In Kosovo, NATO is using the same weapons and carrying out the same demonisation. They have just replaced the 'Butcher of Baghdad' with the 'Butcher of Belgrade'. And every single person has been dehumanised, just like these babies in Iraq, just like these mothers in Iraq. We are using the same weapons; we tend to forget that Serbia too has been under a UN embargo for I don't know how many years.

I can only tell you what happens when I look at the map. You look at former Yugoslavia. If you look at the Balkans and then you come down to our NATO ally, Turkey, which is linked in with the bombing and which is linked in with the oil-for-food deal with Iraq and is making plenty of money out of it too.
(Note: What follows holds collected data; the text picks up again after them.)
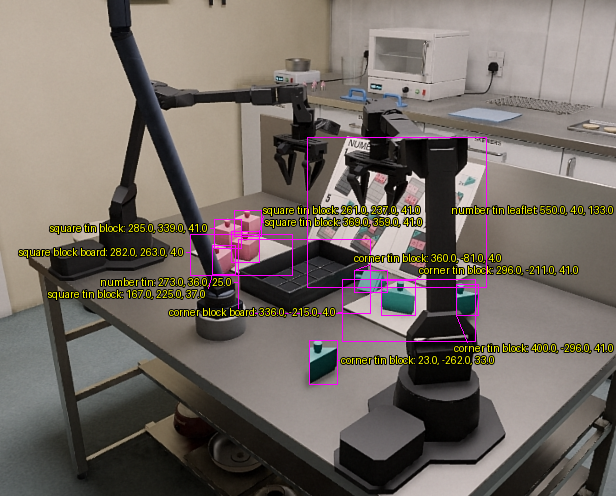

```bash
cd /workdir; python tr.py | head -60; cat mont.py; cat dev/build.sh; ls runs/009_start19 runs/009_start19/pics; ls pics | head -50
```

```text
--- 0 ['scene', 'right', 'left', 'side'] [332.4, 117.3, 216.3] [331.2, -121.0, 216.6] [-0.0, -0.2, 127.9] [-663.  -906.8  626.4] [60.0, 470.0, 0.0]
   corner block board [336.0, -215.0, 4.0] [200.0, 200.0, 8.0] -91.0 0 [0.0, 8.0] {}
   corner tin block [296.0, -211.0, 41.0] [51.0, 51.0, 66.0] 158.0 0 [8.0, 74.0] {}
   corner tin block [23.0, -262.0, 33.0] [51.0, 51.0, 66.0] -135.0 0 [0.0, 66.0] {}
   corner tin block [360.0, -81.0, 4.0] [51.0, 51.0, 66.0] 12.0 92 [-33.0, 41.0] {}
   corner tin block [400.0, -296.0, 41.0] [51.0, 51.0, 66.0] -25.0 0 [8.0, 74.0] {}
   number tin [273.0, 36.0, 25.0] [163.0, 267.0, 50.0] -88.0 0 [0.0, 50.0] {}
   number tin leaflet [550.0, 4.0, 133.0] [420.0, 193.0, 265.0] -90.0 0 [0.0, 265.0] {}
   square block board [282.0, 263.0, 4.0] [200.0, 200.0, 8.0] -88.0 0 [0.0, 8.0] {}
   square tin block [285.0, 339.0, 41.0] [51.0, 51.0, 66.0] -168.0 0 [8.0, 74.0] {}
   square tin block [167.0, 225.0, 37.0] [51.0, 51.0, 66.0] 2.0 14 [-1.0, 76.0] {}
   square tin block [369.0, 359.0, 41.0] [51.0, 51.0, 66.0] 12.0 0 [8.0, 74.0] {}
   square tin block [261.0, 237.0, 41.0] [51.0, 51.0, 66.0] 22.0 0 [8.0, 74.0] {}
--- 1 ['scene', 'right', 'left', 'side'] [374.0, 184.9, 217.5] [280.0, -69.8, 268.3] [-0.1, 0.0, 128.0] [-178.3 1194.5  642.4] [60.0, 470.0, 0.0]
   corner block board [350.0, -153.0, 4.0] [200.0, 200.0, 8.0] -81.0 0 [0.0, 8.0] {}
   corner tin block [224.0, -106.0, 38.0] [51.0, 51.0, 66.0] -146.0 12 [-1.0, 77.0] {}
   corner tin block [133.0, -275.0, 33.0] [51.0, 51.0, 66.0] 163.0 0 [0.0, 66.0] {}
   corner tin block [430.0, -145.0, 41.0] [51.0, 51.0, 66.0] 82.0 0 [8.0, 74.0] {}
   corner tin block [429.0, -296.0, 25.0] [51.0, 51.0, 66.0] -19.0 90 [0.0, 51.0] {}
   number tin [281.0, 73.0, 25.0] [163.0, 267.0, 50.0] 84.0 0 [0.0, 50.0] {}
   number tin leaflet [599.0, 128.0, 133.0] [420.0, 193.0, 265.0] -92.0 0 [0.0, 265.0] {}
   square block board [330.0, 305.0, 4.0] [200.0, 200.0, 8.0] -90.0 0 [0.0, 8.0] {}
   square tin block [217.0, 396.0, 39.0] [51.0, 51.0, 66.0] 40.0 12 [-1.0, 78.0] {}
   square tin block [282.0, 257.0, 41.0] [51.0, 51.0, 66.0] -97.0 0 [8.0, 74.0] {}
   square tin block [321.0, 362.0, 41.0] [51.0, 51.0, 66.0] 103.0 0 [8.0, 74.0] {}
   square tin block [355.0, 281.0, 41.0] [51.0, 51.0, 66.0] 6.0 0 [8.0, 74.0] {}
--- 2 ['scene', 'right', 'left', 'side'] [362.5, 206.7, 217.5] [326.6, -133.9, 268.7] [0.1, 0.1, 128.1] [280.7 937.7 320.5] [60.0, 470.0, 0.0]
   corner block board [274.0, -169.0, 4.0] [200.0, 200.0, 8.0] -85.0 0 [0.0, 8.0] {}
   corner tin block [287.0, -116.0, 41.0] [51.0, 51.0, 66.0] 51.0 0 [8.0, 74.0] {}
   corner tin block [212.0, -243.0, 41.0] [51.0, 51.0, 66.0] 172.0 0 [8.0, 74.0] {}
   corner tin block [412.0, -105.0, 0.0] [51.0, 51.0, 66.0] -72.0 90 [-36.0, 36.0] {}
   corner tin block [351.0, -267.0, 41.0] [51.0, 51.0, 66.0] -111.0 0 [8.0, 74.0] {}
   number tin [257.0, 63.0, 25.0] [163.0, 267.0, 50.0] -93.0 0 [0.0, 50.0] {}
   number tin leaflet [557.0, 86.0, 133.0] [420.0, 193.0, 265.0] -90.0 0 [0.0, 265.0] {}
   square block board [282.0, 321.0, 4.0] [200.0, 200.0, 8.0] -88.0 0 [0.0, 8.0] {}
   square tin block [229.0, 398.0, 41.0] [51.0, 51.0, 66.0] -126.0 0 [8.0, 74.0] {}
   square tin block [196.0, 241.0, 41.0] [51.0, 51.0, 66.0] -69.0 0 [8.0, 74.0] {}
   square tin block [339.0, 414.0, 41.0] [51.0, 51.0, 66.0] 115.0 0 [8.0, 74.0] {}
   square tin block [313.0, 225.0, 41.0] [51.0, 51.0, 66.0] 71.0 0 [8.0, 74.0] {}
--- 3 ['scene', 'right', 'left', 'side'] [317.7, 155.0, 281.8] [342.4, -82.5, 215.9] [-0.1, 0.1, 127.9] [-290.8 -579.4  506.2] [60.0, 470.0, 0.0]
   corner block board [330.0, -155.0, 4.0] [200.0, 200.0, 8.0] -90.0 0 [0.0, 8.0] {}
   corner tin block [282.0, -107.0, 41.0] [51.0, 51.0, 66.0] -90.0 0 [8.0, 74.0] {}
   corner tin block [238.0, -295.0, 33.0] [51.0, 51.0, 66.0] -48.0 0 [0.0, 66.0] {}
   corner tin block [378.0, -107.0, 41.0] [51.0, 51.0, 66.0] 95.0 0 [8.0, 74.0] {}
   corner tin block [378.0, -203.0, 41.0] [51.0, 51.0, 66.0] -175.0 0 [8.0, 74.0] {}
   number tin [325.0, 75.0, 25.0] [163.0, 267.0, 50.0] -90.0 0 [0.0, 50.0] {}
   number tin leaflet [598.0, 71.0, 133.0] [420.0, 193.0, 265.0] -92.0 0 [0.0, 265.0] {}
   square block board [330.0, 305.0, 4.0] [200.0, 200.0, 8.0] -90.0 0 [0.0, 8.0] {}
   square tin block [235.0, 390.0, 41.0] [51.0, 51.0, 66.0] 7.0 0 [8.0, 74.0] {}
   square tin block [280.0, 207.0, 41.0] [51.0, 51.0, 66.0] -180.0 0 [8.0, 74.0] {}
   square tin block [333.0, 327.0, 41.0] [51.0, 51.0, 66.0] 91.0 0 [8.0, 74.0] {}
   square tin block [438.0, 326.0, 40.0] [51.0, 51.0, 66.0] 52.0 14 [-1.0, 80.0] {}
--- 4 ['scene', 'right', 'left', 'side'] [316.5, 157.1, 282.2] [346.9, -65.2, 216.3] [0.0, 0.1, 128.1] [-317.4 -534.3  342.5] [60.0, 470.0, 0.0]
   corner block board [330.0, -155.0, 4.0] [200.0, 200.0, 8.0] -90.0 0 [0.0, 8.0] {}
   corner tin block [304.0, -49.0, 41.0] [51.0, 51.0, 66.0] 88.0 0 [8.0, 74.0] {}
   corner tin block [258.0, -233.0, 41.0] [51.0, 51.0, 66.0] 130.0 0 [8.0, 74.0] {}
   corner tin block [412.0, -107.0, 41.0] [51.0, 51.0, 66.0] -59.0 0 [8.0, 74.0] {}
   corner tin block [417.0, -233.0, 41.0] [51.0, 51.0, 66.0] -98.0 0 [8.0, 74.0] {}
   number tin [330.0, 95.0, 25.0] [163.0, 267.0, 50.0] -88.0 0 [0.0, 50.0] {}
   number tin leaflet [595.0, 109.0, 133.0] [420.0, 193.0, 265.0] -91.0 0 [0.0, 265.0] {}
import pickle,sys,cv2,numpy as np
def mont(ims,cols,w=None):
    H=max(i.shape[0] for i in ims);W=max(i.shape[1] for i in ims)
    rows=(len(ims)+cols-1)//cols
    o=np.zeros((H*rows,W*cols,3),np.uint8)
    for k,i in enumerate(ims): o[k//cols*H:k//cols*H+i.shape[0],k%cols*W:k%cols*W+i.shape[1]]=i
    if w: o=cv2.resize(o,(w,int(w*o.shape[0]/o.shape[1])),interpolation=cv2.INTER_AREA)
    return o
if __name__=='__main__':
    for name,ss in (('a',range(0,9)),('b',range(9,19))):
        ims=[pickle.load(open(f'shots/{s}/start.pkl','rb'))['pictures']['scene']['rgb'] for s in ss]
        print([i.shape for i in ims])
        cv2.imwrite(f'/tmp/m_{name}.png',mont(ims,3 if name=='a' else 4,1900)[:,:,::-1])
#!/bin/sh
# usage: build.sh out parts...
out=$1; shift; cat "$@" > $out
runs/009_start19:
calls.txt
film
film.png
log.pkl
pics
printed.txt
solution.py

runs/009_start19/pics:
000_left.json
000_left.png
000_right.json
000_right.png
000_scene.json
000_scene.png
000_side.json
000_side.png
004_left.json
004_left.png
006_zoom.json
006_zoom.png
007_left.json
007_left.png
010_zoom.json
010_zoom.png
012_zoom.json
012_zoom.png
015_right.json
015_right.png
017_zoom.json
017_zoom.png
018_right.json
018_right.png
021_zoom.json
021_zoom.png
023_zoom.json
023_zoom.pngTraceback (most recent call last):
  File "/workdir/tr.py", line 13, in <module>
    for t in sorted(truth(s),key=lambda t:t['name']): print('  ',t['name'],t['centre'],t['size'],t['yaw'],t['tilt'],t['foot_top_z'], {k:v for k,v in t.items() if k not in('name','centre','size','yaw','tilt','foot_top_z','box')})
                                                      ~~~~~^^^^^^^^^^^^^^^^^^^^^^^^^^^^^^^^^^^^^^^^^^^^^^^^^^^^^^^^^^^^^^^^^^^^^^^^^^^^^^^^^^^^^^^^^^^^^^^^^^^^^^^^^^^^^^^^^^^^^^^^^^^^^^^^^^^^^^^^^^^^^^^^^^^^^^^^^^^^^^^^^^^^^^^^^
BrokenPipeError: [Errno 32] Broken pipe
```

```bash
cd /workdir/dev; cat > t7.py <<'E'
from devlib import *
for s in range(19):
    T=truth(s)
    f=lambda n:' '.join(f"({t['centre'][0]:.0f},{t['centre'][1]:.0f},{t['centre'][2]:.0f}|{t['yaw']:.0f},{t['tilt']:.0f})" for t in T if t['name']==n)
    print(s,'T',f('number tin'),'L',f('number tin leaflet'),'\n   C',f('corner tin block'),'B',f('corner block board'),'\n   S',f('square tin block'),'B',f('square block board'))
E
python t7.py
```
Then you come further down and there are Syria, Iraq, Iran and Saudi Arabia. Then you look to the east and there is the former Soviet Union.

Everybody in this whole vast area is feeling disassociated, unsettled, and nervous about the expansion of NATO. If you just look at what we have done over this last three weeks, there is a common feeling of fear. There is a danger that the whole area will get together and, like Bismarck said, the next world war will start with a silly little mistake in the Balkans. Except that this is not a silly little mistake. NATO has done something reckless and criminal.